Итальянский национализм вроде бы легко понять: Великая Римская империя, Рим, римское право и культ государственности, Ватикан, Священная Римская империя (правда, "германской нации"). И тем не менее он был в Италии весьма слабым. Достаточно напомнить, что знаменитое Возрождение культивировало Грецию, а не Рим. И итальянский национализм всегда носил прогерманские черты. В какой-то мере в этом направлении вели воспоминания о вождях V века — Аларихе, Одоакре, Теодорихе, сокрушавших Рим, а также память об "освободительной войне" за Италию Византии в VI столетии, после которой потомков римлян на полуострове вообще не осталось. Но главное, что привлекало всяких националистов, — воинственный дух германцев, их неистребимая жажда завоеваний.
Сам по себе национализм в Италии не мог иметь большого влияния и потому, что он искал питательный материал в другой нации, и потому, что для национализма нужен "образ врага". А такового, по существу, не было. В Италии не было пресловутого "еврейского вопроса", а обозначенный в качестве главного врага Коминтерн находился где-то далеко и непосредственно обывателя не затрагивал. И хотя националистам удалось подвинуть фашизм в сторону немецкого национал-социализма, в толщу населения эти чужие идеи не проникли. И если бы дуче последовал примеру своего испанского коллеги, отношение к нему историков было бы существенно иным. Франко сумел откупиться "Голубой дивизией" и умер своей смертью Муссолини вверг совершенно не подготовленную в военном отношении страну в мировую бойню и в итоге получил по заслугам.

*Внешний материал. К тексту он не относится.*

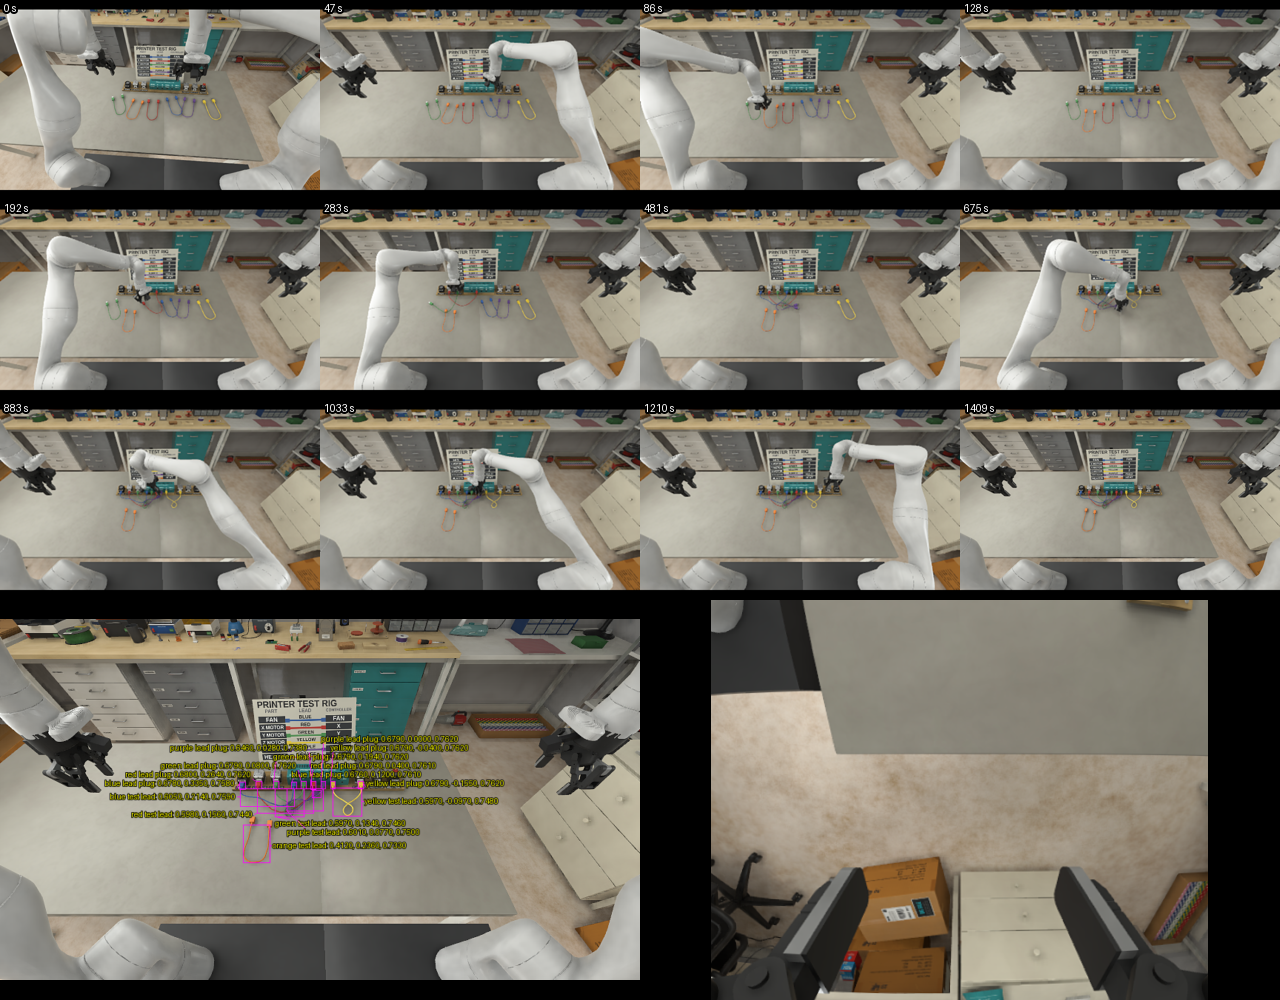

Вопреки упорно распространяемому мнению вовсе не Сталин проявлял наибольший интерес к итальянскому фашизму в 20-е годы. Скорее таких заинтересованных надо искать среди его оппонентов. В раннем фашизме вообще было не столько национального, сколько иррационального. Этим-то он и привлекал в начале века, когда вроде бы все рушилось и перспектива не просматривалась.
Историки, похоже, недооценивают факты, хорошо известные литературоведам. Речь идет о "футуризме" и близких к нему течениях модернизма, пышно расцветших в России начала XX века и преобладавших в "левых" течениях и организациях 20-х годов. Дело в том, что родоначальником этого течения был Маринетти (1876–1944), с 1919 года близкий сподвижник и духовный наставник Муссолини. В России Маринетти пользовался большой популярностью. Русские его последователи устраивали ему пышные встречи и переводили едва ли не все его книги.
В сущности, все направление русского "махизма" с "Пролеткультом" и прочими организациями "неистовых ревнителей" шло в русле методологии и идеологии итальянского фашизма в области культуры. А к "махизму" склонялись у нас и большинство членов Политбюро, равно как ответственных деятелей культурного "фронта". Почти в тех же формах разрушительный настрой сохраняется и у современных "постмодернистов", хотя объект разрушения, естественно, изменился. И следует подчеркнуть, что нигилизм и зуд разрушения ни в коей мере не носил антиеврейского характера ни у итальянских, ни у российских футуристов. Напротив. В годы "военного коммунизма" Отделом изобразительного искусства Наркомпроса заведовал левый бундовец Давид Штеренберг, по аттестации Луначарского "решительный модернист", тесно связанный с футуристами Запада.
Естественно, что социально-политическая оценка фашизма политическими лидерами страны увязывалась с отношением К собственным "левым" движениям. А она тоже была непоследовательной и методологически не была выверенной. Отсюда неустойчивость позиций и у Сталина, и у Зиновьева, и у Бухарина вплоть до 20-х годов, когда закрепляется представление о социал-демократах как о "социал-фашистах (формула Зиновьева 1924 г.): так оценивался отход социал-демократии от идеи "мировой революции".
Фашизм начинал с резкой критики "плутократии" и масонства, как главного инструмента политического влияния финансового капитала и транснациональных корпораций. В 1925 году масонство было запрещено и некоторые масоны подверглись репрессиям. А уже после войны выявилось, что все лидеры фашизма оставались масонами высоких степеней розенкрейцерского, оккультно-мистического направления (Муссолини имел 30-ю степень посвящения), и через эту систему и отчасти католическую церковь (с которой и формально не порывали) и поддерживалась связь с высшими транснациональными центрами (см.: Лолий Замойский. За фасадом масонского храма. М., 1990, с. 206–207).